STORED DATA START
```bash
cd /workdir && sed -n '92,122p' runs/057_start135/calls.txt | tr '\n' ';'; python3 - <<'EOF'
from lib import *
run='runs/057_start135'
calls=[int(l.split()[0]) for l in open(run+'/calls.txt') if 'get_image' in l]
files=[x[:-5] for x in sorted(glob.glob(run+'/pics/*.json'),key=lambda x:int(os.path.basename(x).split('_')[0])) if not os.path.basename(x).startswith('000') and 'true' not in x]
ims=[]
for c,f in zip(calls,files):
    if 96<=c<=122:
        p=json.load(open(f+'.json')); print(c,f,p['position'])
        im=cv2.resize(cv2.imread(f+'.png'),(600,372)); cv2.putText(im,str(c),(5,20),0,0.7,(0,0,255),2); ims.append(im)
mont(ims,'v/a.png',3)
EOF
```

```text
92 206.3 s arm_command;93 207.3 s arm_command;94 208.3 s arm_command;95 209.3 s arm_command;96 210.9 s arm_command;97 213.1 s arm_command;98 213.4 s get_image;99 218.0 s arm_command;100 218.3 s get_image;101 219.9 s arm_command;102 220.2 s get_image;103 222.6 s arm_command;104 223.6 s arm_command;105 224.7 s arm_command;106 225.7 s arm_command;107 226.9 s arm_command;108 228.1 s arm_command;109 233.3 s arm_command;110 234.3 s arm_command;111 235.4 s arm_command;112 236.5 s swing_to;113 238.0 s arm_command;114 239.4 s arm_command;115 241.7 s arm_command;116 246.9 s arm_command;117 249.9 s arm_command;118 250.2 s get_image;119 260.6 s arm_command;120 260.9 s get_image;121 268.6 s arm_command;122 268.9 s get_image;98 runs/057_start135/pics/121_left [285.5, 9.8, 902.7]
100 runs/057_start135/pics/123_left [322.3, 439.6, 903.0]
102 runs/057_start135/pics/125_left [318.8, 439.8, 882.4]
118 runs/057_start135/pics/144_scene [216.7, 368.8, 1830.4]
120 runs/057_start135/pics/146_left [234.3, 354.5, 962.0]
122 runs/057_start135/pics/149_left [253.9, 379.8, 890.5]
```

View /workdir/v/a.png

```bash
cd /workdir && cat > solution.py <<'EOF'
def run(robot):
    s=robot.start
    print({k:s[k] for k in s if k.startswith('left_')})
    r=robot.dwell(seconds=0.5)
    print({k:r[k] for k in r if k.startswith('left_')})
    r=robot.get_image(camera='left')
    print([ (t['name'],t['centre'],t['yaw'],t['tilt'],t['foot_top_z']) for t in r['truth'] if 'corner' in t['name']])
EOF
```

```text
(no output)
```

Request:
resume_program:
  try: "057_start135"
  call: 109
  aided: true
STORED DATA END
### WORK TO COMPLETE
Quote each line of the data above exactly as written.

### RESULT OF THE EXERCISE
```bash
cd /workdir && sed -n '92,122p' runs/057_start135/calls.txt | tr '\n' ';'; python3 - <<'EOF'
from lib import *
run='runs/057_start135'
calls=[int(l.split()[0]) for l in open(run+'/calls.txt') if 'get_image' in l]
files=[x[:-5] for x in sorted(glob.glob(run+'/pics/*.json'),key=lambda x:int(os.path.basename(x).split('_')[0])) if not os.path.basename(x).startswith('000') and 'true' not in x]
ims=[]
for c,f in zip(calls,files):
    if 96<=c<=122:
        p=json.load(open(f+'.json')); print(c,f,p['position'])
        im=cv2.resize(cv2.imread(f+'.png'),(600,372)); cv2.putText(im,str(c),(5,20),0,0.7,(0,0,255),2); ims.append(im)
mont(ims,'v/a.png',3)
EOF
```

```text
92 206.3 s arm_command;93 207.3 s arm_command;94 208.3 s arm_command;95 209.3 s arm_command;96 210.9 s arm_command;97 213.1 s arm_command;98 213.4 s get_image;99 218.0 s arm_command;100 218.3 s get_image;101 219.9 s arm_command;102 220.2 s get_image;103 222.6 s arm_command;104 223.6 s arm_command;105 224.7 s arm_command;106 225.7 s arm_command;107 226.9 s arm_command;108 228.1 s arm_command;109 233.3 s arm_command;110 234.3 s arm_command;111 235.4 s arm_command;112 236.5 s swing_to;113 238.0 s arm_command;114 239.4 s arm_command;115 241.7 s arm_command;116 246.9 s arm_command;117 249.9 s arm_command;118 250.2 s get_image;119 260.6 s arm_command;120 260.9 s get_image;121 268.6 s arm_command;122 268.9 s get_image;98 runs/057_start135/pics/121_left [285.5, 9.8, 902.7]
100 runs/057_start135/pics/123_left [322.3, 439.6, 903.0]
102 runs/057_start135/pics/125_left [318.8, 439.8, 882.4]
118 runs/057_start135/pics/144_scene [216.7, 368.8, 1830.4]
120 runs/057_start135/pics/146_left [234.3, 354.5, 962.0]
122 runs/057_start135/pics/149_left [253.9, 379.8, 890.5]
```

View /workdir/v/a.png

```bash
cd /workdir && cat > solution.py <<'EOF'
def run(robot):
    s=robot.start
    print({k:s[k] for k in s if k.startswith('left_')})
    r=robot.dwell(seconds=0.5)
    print({k:r[k] for k in r if k.startswith('left_')})
    r=robot.get_image(camera='left')
    print([ (t['name'],t['centre'],t['yaw'],t['tilt'],t['foot_top_z']) for t in r['truth'] if 'corner' in t['name']])
EOF
```

```text
(no output)
```

Request:
resume_program:
  try: "057_start135"
  call: 109
  aided: true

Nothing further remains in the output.